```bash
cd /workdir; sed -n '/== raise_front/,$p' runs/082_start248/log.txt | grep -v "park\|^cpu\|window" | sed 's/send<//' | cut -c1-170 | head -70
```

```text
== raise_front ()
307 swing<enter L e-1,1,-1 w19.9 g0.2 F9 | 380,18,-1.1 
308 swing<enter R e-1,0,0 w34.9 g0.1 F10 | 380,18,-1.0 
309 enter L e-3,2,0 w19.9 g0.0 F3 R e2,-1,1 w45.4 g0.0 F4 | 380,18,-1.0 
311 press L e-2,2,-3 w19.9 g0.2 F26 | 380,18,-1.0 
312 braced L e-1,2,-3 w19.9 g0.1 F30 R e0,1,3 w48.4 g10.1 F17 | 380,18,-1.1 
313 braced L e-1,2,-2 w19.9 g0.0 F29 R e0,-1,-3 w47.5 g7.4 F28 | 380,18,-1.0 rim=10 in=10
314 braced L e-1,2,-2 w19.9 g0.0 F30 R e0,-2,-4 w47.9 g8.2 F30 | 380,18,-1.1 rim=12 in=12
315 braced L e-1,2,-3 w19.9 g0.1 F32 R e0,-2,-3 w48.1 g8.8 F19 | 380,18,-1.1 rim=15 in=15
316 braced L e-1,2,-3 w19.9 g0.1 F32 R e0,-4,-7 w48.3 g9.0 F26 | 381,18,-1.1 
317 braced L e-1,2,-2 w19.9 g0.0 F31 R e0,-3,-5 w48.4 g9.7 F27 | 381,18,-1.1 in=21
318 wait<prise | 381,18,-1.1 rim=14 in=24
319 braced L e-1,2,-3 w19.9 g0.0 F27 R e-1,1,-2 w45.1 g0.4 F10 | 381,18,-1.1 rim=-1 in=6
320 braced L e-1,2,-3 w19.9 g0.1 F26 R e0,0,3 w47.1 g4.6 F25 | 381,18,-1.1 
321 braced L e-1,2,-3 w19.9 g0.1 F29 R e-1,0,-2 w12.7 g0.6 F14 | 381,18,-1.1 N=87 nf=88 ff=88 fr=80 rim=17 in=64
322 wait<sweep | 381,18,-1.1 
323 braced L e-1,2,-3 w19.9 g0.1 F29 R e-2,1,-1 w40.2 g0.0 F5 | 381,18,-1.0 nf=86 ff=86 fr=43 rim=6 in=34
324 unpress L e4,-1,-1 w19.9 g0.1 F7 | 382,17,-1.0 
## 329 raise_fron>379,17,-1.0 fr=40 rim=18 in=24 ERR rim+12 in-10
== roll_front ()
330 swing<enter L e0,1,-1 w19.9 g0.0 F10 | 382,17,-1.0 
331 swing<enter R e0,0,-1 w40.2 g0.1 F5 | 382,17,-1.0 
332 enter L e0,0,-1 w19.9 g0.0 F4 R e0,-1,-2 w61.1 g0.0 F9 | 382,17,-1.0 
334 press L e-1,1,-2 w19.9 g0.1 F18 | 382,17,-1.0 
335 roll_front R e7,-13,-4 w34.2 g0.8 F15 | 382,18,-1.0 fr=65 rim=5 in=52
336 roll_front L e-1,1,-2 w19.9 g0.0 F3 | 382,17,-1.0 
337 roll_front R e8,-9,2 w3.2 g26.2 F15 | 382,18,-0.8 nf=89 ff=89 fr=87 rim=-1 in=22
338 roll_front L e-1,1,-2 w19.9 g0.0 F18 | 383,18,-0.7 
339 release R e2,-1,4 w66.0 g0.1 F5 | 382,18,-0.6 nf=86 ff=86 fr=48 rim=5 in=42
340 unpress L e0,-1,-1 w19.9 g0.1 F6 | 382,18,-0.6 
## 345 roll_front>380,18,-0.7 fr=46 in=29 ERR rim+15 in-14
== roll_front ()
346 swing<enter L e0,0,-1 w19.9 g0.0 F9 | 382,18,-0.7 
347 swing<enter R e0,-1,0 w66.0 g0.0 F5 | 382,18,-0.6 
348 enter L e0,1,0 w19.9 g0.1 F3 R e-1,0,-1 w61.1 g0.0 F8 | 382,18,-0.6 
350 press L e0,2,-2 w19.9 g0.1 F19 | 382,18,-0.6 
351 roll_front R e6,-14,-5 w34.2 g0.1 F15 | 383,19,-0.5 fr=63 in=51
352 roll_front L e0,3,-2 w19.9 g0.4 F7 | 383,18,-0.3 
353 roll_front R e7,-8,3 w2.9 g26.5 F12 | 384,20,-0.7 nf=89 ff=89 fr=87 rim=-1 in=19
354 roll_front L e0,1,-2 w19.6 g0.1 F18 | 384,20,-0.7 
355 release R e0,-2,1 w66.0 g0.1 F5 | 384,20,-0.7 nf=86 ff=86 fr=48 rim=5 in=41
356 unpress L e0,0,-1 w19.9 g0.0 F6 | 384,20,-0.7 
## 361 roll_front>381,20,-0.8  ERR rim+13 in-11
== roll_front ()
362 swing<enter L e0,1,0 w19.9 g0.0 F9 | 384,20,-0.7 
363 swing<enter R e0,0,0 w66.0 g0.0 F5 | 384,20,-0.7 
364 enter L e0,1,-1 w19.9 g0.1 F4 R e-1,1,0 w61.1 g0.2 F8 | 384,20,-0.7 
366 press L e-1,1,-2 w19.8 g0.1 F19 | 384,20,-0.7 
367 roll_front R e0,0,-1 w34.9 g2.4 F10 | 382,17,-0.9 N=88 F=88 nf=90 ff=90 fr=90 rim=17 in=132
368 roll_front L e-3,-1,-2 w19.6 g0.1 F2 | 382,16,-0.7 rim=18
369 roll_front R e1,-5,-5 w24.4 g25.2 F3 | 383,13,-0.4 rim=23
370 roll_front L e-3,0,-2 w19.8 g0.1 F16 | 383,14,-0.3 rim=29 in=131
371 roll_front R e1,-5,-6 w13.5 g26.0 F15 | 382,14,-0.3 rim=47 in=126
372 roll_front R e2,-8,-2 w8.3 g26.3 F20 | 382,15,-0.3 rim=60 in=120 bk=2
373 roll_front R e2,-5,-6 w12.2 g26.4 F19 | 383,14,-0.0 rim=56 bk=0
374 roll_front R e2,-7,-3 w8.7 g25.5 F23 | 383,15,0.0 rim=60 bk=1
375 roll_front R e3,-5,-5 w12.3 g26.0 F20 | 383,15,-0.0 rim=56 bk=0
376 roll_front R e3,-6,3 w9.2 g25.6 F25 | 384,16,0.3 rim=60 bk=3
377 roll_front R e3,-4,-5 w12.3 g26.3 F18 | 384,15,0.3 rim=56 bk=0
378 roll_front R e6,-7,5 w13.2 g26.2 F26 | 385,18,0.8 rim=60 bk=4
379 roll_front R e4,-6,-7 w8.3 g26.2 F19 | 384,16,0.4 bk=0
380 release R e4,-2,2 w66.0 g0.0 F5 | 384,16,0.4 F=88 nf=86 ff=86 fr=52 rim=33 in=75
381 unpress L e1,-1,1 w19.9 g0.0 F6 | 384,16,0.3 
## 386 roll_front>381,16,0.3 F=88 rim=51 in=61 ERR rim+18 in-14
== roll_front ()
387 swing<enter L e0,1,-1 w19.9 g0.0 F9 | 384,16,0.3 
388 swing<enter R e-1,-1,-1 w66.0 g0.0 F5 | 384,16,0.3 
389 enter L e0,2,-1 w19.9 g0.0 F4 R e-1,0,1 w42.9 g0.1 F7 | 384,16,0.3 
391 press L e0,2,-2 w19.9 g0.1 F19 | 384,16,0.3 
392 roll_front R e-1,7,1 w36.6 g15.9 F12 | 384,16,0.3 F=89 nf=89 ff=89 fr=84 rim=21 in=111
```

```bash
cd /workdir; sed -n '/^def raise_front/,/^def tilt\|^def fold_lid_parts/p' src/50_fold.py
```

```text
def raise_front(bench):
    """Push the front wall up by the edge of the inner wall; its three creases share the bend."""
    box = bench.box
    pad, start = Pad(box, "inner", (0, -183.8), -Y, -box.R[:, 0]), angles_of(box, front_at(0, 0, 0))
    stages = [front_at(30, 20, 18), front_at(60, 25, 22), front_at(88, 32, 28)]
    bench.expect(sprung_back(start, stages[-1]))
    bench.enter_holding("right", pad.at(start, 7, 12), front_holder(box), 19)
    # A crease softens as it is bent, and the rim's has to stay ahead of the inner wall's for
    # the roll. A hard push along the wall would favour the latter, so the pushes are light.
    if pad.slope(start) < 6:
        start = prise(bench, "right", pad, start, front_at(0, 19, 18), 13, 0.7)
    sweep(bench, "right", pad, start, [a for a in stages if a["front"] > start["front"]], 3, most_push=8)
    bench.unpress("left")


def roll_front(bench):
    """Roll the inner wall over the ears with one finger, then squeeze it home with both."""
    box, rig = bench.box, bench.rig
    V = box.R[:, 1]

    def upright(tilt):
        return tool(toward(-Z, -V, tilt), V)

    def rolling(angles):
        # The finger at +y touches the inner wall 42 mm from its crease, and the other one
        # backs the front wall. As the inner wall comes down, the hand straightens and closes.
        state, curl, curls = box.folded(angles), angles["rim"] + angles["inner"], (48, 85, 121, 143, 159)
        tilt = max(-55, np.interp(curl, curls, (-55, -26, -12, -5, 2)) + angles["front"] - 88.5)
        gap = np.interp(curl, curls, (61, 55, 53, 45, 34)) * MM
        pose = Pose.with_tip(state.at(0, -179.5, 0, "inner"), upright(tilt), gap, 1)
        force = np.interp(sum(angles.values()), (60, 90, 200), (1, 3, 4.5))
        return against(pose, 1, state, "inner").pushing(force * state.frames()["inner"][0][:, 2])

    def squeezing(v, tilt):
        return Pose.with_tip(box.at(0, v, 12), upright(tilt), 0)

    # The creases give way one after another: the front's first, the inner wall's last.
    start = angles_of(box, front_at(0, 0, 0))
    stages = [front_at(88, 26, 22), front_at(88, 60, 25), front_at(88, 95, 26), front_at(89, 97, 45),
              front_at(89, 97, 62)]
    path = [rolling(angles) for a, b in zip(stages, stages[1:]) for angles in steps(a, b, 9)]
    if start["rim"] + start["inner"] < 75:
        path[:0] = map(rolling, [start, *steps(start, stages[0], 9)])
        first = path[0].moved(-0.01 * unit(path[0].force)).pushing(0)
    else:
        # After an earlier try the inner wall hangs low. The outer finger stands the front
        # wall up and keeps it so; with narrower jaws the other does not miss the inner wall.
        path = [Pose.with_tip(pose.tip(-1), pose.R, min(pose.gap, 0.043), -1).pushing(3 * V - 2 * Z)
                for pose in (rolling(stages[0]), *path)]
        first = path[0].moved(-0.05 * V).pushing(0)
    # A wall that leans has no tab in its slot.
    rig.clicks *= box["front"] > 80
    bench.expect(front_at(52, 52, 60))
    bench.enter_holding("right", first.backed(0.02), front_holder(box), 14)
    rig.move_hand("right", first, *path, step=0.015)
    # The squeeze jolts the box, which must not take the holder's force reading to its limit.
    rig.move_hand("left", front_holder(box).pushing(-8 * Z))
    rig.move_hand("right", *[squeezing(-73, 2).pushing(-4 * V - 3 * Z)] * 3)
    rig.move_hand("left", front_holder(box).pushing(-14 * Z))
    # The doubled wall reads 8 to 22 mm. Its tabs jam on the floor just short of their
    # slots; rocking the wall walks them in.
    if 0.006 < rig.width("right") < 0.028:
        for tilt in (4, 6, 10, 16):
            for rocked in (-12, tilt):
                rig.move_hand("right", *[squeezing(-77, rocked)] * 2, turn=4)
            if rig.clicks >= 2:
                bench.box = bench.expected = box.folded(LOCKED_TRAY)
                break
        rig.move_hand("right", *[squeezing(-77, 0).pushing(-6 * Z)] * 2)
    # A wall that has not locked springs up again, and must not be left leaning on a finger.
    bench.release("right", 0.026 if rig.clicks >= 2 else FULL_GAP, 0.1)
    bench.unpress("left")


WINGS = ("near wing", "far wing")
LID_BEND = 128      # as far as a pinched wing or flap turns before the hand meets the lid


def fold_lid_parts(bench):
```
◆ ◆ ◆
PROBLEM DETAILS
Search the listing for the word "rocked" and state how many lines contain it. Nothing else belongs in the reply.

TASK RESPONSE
2